Artur Ioniţă: la storia del primo moldavo a segnare in serie A. L’emozione del gol ed una dedica speciale

di Francesco Barbati
Segnare un gol nella Serie A italiana è qualcosa che ti regala forti emozioni; passi che è da alcuni anni ormai che il campionato nostrano non è più come quello di una volta, calcare i campi del Bel Paese è sempre affascinante. Per un calciatore italiano ad esempio, magari proveniente dalla cadetteria o da serie minori, vedere la rete gonfiarsi, in uno stadio della massima serie, deve essere fantastico, indimenticabile; ma non è molto dissimile nemmeno per chi viene da una famiglia umile e povera, per chi viene da lontano, da un piccolo Paese che fino a poco più di venti anni fa faceva parte dell’URSS, e per chi ha raggiunto questo sogno con le proprie forze. Un giovane moldavo ha provato questa sensazione, l’ebbrezza di un gol, il primo, in serie A.
Artur Ioniţă, nato il 17 agosto del 1990 a Chișinău, la capitale della Moldavia, è arrivato all’Hellas Verona a luglio, a parametro zero, dagli svizzeri dell’Aarau; in realtà l’accordo era già stato trovato a febbario: Sogliano ha intravisto nel ragazzo delle qualità indubbie e non si è lasciato scappare l’opportunità di tesserarlo e di metterlo a disposizione di Mandorlini.
Ioniţă è un centrocampista centrale, può svolgere sia la fase di interdizione che quella di costruzione: nelle sue corde c’è il passaggio vincente così come l’inserimento che porta al tiro. Di forte costituzione, è alto 1,85 ed è mancino. Prima di trasferirsi in Svizzera nel 2009, il giovane ha giocato prima nello Zimbru Chișinău, poi nell’Iskra-Stal, mettendosi in mostra in quest’ultima segnando dieci gol in due stagioni per un totale di 42 presenze.
L’avventura in terra elvetica dura cinque stagioni: con l’Aarau, dopo un periodo di ambientamento non facile si prende varie soddisfazioni diventando titolare a centrocampo e segnando diversi gol, 16 per la precisione in 142 partite giocate con i bianconeri, con i quali vince anche il campionato di seconda divisione svizzera nella stagione 2012/2013.
Fa parte della nazionale del proprio Paese, con la quale fino ad ora ha collezionato 12 gettoni e 2 reti. Il primo settembre 2009 avviene l’esordio nell’Under 21 della Moldavia, contro il Portogallo: nell’occasione Ioniţă indossa la fascia da capitano.

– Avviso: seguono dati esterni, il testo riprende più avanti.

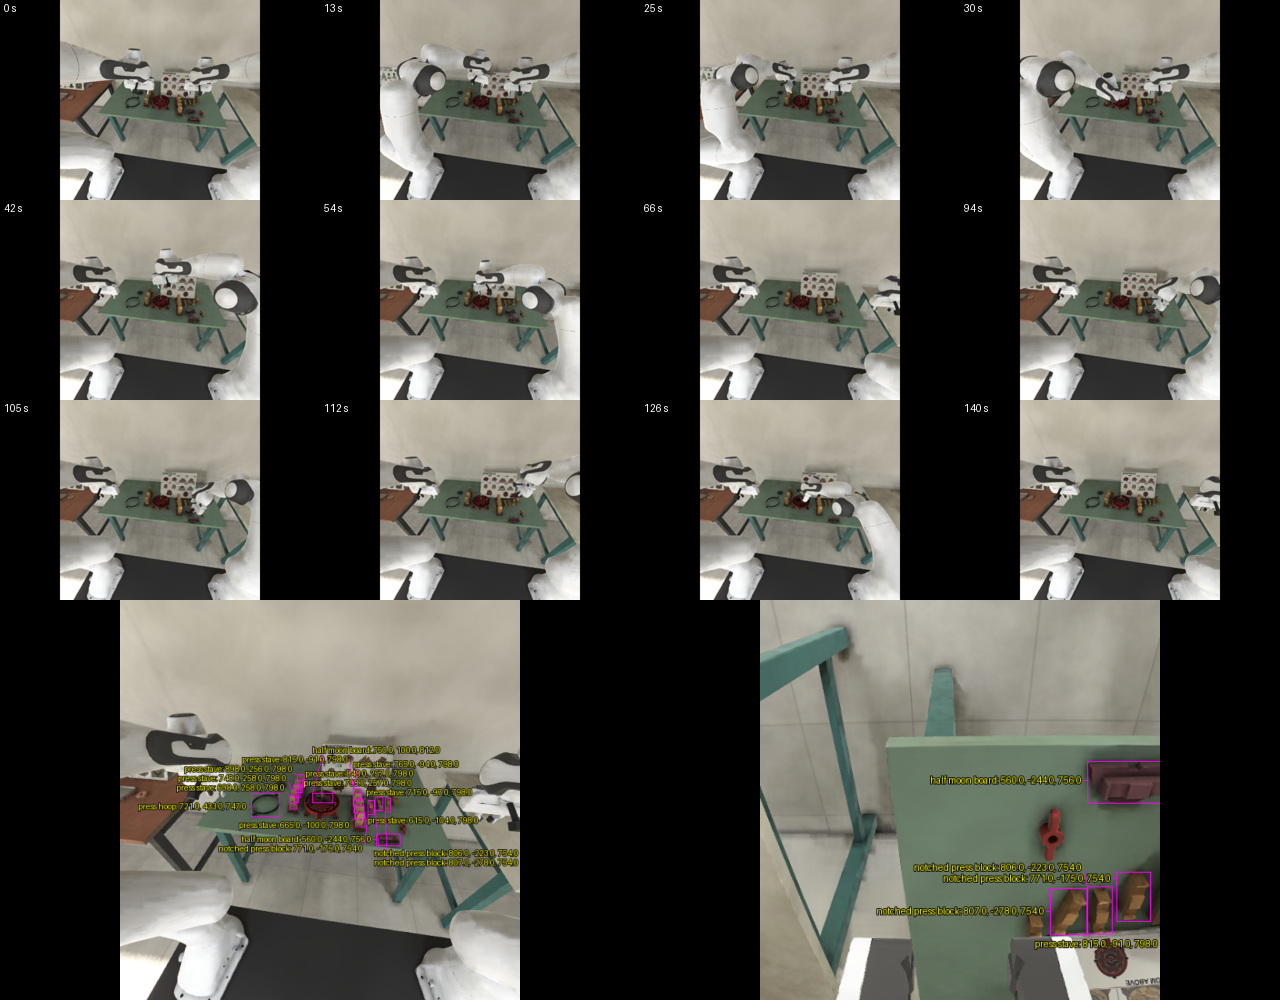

La prima partita con la maglia del Verona l’aveva già giocata a Bergamo, contro l’Atalanta, lo scorso 31 agosto. Ma la magia comincia al 64’ di Torino-Verona, match giocato ieri valido per la terza giornata di campionato; il ragazzo entra in campo al posto di Christodoulopoulos e solamente due minuti dopo concretizza il suo sogno: è il primo giocatore moldavo a segnare in Serie A. L’azione dello 0-1 scaligero parte dalla destra, Ioniţă punta un avversario, lo supera, entra in area e, braccato fino all’ultimo, riesce a scaraventare un potente tiro che non viene trattenuto da Padelli, il portiere granata. La gioia è indescrivibile. “Da piccolo non potevo avere quello che volevo e mio padre mi ha sempre motivato ad ottenere ogni traguardo che mi prefiggevo. La maglia della partita la regalerò proprio a lui, è la prima volta in Serie A e se la merita".
Ieri la Serie A ha conosciuto un giovane ragazzo venuto dall’Est che ha coronato il suo sogno: il primo gol in Italia, un’emozione unica e speciale con annessa dedica ad una persona per lui importantissima. Benvenuto, Artur.